Published June 11. 2013 05:02PM

A Jim Thorpe police officer has been sued in federal court for allegedly violating the civil rights of a Lehighton man he arrested.

Lee Marzen, detective for the police department, was sued in the U.S. District Court for the Middle District of Pennsylvania, Scranton, in his individual capacity, by Christopher Mazzella, of Lehighton.

The suit states on June 10, 2011, about 6:30 p.m. Mazzella was at the graduation ceremony of Jim Thorpe High School where his brother was a graduate.

During the ceremony Mazzella made celebratory and congratulatory noise when his brother's name was announced.

The suit goes on to state a short time later Marzen "accosted" Mazzella and without warrant and without any probable cause to believe Mazzella had engaged in any criminal activity, committed a "battery upon, assaulted, and detained the plaintiff, in violation of the Plaintiff's right to be free from unreasonable seizures," the suit alleges.

The suit alleges that Marzen attempted to cover-up the assault and battery, with a false and illegal arrest and "use of excessive force" to falsely accuse Mazzella of resisting arrest and persistent disorderly conduct.

Mazzella was charged and arraigned on the charges and detained at the county prison for several hours until bail was posted, the suit states.

The suit charges, "At no time while the plaintiff was in custody was he offered any medical attention or care. However, the following day, because of the injuries inflicted upon him by the Defendant Marzen's use of excessive force during the course of the assault, battery, and false arrest, the Plaintiff was required to receive medical attention and care, and as a result has been damaged financially."

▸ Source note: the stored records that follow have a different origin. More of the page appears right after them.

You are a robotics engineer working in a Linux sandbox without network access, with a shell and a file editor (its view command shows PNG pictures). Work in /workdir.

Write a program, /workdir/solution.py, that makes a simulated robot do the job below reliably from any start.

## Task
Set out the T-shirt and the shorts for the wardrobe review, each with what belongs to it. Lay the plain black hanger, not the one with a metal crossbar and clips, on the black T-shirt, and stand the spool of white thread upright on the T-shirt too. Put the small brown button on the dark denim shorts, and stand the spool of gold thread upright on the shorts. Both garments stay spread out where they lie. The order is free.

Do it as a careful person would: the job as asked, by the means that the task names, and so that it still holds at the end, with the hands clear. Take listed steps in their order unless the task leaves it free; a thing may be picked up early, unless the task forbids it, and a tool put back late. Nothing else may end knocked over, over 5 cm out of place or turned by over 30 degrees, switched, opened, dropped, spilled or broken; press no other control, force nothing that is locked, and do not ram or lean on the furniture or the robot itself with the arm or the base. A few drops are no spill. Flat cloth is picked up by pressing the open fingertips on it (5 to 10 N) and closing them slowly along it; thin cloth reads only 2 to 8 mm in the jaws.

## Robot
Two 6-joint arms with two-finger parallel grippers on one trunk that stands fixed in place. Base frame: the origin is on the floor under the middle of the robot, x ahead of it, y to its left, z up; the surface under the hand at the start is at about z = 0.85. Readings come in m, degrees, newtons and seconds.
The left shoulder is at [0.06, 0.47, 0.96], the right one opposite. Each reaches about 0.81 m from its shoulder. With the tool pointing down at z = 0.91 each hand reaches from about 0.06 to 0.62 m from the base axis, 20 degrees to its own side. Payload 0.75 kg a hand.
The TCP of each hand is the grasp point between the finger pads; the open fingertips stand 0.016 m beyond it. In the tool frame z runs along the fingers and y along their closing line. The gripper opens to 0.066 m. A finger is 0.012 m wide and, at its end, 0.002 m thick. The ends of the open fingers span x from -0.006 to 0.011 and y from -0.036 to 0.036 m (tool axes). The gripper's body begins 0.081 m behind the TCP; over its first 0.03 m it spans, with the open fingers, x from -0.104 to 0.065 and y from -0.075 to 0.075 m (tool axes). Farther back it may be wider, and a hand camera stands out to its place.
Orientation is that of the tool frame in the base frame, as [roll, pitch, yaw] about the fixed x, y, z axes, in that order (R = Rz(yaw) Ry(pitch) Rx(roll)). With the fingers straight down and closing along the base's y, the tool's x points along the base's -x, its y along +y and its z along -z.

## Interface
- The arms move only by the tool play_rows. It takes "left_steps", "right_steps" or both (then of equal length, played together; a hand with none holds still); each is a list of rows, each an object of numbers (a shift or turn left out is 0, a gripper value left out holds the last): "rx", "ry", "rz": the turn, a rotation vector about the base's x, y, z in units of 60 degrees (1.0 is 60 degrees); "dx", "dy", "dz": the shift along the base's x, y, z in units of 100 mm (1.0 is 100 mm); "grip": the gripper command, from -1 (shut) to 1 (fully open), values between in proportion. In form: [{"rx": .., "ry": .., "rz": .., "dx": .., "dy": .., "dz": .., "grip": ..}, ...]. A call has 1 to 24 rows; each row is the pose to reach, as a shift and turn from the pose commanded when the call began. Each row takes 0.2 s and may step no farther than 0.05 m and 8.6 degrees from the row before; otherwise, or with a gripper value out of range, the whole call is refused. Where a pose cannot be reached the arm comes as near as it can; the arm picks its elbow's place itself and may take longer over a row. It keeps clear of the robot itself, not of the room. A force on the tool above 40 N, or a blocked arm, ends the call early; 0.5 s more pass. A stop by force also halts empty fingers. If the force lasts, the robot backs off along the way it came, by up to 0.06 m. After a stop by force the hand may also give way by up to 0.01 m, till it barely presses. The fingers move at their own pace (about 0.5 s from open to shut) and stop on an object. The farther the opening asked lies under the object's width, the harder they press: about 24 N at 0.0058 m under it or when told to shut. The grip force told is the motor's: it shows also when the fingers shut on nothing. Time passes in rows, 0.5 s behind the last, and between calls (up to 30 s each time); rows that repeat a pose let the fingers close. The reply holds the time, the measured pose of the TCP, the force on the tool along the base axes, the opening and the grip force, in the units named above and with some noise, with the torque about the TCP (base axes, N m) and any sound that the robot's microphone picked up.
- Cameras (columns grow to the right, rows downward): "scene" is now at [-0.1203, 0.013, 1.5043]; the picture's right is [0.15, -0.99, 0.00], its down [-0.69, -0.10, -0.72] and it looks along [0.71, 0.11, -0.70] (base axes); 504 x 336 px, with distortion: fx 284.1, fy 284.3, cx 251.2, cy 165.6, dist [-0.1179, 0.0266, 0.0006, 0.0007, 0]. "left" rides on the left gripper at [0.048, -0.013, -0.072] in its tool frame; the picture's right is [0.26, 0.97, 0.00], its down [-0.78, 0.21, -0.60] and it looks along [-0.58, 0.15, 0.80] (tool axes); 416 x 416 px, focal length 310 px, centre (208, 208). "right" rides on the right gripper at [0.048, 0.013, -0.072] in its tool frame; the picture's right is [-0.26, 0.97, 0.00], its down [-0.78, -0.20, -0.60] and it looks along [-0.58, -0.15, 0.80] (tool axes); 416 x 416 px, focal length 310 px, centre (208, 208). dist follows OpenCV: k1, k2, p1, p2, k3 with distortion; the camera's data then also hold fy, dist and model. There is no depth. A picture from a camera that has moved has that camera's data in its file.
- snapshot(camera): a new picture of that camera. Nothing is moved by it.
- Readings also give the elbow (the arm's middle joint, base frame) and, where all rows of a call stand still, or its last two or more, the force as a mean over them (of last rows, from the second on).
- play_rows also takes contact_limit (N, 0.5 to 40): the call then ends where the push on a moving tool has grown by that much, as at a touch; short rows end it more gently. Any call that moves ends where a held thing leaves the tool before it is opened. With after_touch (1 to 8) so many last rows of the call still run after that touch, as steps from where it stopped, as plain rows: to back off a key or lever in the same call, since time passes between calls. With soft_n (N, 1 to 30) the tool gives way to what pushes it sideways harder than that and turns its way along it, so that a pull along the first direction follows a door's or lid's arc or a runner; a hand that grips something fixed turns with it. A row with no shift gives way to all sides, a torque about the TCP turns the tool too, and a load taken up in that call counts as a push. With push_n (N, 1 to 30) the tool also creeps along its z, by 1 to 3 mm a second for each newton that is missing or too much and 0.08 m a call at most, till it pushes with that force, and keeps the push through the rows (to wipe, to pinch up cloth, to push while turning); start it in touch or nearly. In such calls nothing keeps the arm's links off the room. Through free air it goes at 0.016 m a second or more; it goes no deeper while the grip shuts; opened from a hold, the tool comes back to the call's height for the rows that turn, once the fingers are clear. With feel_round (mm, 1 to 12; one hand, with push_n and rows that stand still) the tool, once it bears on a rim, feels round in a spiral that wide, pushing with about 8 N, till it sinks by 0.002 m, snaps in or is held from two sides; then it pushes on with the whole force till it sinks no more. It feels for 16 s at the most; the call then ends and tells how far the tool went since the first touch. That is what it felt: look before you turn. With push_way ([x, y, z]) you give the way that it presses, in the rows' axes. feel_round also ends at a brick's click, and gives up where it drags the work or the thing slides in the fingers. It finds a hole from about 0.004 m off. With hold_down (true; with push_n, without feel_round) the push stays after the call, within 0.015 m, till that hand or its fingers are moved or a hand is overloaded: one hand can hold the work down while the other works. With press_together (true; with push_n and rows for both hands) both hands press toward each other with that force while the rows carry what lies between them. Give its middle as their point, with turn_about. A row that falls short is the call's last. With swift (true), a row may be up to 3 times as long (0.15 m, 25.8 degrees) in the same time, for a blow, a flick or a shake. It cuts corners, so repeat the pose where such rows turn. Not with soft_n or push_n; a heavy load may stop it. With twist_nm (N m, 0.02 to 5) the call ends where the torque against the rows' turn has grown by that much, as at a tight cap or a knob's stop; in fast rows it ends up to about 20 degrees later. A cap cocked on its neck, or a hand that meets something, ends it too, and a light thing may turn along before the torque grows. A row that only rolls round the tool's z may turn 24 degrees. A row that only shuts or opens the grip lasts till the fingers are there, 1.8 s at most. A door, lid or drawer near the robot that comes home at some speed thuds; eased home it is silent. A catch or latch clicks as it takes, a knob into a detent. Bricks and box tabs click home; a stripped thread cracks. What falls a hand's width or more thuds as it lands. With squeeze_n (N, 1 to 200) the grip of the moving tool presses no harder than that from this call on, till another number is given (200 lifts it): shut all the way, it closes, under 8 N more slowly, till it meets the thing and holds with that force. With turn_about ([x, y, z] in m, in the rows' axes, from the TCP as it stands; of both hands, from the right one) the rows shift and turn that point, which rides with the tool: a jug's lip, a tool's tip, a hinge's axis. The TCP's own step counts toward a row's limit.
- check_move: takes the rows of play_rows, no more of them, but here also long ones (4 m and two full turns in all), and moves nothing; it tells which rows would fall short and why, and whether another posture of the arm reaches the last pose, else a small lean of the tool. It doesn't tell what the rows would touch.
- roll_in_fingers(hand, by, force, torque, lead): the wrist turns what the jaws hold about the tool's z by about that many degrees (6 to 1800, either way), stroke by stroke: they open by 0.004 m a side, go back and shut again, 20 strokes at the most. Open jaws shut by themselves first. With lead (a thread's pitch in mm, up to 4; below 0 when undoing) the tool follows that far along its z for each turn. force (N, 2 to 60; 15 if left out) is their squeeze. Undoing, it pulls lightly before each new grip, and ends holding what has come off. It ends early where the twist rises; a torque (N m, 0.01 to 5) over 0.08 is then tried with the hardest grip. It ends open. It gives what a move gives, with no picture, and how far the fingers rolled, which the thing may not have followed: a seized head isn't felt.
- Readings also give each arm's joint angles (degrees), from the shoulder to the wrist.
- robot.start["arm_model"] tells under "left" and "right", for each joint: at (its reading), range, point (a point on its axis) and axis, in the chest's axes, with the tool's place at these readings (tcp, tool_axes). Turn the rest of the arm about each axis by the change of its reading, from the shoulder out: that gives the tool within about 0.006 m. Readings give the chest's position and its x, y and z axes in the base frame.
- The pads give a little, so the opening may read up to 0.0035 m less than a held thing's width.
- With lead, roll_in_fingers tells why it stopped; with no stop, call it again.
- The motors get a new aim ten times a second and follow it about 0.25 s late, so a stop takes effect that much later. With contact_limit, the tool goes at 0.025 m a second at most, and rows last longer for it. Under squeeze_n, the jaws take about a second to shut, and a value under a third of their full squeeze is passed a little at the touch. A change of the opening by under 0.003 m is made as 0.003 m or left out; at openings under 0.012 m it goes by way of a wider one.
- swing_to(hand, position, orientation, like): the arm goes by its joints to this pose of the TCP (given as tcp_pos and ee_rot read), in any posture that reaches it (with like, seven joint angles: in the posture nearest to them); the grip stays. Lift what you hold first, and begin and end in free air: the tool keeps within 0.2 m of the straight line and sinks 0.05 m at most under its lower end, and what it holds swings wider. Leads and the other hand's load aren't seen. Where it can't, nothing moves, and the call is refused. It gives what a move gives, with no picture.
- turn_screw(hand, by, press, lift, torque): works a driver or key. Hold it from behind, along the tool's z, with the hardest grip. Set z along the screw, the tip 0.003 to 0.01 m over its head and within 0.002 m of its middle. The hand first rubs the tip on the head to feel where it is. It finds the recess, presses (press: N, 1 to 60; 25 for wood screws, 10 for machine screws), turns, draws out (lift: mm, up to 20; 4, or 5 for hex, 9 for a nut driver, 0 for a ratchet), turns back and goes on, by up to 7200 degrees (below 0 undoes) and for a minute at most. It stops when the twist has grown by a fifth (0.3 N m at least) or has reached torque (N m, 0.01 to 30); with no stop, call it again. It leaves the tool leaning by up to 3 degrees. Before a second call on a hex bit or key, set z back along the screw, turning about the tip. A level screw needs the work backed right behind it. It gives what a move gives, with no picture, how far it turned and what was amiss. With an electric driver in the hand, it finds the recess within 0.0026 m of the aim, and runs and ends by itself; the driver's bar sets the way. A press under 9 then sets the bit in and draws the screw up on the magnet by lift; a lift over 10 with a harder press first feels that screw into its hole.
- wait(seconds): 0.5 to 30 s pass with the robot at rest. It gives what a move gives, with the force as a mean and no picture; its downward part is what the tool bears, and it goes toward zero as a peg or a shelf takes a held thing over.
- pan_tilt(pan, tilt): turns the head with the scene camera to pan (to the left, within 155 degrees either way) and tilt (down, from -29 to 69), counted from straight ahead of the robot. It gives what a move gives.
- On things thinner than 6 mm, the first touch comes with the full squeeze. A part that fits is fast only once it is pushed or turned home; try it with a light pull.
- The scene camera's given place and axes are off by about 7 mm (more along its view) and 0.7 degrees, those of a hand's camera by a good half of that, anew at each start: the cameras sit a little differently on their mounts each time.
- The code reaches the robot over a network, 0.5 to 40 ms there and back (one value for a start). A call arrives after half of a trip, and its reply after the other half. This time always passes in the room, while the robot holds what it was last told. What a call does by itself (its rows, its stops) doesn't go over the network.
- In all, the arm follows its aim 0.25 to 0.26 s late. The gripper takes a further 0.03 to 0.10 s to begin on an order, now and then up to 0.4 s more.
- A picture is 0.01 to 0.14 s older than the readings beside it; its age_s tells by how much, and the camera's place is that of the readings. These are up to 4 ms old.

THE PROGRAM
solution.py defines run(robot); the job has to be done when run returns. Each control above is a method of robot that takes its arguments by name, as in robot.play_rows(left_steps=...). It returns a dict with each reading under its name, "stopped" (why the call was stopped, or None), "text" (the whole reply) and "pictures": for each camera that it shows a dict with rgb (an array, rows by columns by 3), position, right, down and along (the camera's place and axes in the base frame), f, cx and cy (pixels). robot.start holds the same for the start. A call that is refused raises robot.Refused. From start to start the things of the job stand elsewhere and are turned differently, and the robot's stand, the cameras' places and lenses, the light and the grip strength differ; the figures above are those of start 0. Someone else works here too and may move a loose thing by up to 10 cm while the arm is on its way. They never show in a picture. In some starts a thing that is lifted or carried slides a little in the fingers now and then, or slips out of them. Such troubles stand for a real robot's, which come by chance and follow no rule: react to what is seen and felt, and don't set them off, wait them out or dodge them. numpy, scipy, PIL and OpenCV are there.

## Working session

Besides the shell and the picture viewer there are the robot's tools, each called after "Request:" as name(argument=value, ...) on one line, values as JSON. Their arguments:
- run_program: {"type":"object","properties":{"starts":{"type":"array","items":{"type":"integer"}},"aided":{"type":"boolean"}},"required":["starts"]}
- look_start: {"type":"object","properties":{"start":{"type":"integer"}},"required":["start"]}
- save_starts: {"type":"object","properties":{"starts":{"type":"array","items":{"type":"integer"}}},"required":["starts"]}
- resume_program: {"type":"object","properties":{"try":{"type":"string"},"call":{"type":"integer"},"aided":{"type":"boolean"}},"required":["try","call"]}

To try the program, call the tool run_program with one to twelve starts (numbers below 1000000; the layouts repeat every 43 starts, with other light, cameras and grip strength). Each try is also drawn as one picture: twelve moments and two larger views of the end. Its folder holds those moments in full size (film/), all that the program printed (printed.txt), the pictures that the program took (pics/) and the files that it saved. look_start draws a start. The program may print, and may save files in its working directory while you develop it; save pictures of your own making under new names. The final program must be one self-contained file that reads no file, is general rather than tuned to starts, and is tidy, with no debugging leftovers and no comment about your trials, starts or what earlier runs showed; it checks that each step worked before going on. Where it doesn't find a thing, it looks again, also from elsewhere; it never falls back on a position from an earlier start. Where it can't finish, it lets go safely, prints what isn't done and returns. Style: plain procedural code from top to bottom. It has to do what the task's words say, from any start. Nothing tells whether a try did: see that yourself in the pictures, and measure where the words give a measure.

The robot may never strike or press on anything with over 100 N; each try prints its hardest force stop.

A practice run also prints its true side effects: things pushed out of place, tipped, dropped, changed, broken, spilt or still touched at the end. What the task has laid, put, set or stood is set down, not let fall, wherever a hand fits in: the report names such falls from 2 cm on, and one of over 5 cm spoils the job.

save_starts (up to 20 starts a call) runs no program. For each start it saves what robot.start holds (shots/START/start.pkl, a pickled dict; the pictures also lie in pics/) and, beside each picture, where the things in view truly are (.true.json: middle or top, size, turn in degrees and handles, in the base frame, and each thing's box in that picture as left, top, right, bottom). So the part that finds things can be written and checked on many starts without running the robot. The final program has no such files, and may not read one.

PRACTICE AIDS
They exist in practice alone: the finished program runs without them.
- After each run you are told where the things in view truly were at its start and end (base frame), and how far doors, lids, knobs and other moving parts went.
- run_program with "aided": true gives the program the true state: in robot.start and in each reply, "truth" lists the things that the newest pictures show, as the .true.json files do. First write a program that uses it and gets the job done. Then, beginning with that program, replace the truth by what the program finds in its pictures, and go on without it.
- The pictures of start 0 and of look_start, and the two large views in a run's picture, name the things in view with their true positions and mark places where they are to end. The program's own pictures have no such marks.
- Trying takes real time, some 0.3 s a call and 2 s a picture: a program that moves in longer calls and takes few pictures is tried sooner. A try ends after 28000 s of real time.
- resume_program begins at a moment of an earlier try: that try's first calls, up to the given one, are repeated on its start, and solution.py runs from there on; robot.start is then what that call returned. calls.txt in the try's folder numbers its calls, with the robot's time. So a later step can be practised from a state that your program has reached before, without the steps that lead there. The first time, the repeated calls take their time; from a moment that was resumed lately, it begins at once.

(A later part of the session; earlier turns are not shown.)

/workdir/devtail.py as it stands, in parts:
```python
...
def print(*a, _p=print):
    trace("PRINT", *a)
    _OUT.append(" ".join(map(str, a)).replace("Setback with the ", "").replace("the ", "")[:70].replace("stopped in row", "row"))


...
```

The suit states that Mazzella went on trial and was acquitted of all charges by a county jury panel. The trial judge also acquitted him of a summary offense.

The suit states because of the alleged illegal arrest Mazzella was forced to expend $8,000 for legal representation.

The suit further charges in May of this year, "in retaliation for the Plaintiff's acquittal on the false charges brought against him, on a pretext and without a warrant, probable cause or other justification, the Defendant Marzen, illegally invaded a rental property which he knew was owned by the Plaintiff or the Plaintiff's family, and which he knew was occupied by an individual who had testified on behalf of the Plaintiff during the criminal trial.

"While inside the house, the Defendant Marzen kicked in a door, rifled through various dressers and other containers, and otherwise invaded the personal and property rights of the plaintiff and caused damage to the plaintiff's property or that of his family."

The suit alleges Mazzella's constitutional rights under the fourth and 14th amendments to the U.S. Constitution were violated. The suit also makes other allegations of loss of rights and expenditures of money for medical treatment and legal fees.

The multiple-count suit alleges assault and battery, false arrest and illegal imprisonment, harassment and intentional destruction of property.

Sought is compensatory and punitive damages, not specified, against Marzen along with the costs of the action, reasonable attorney fees and costs, and "such other and further relief as may be deemed appropriate."

The action was filed by the law offices of Worth, Magee & Fisher, of Lehighton.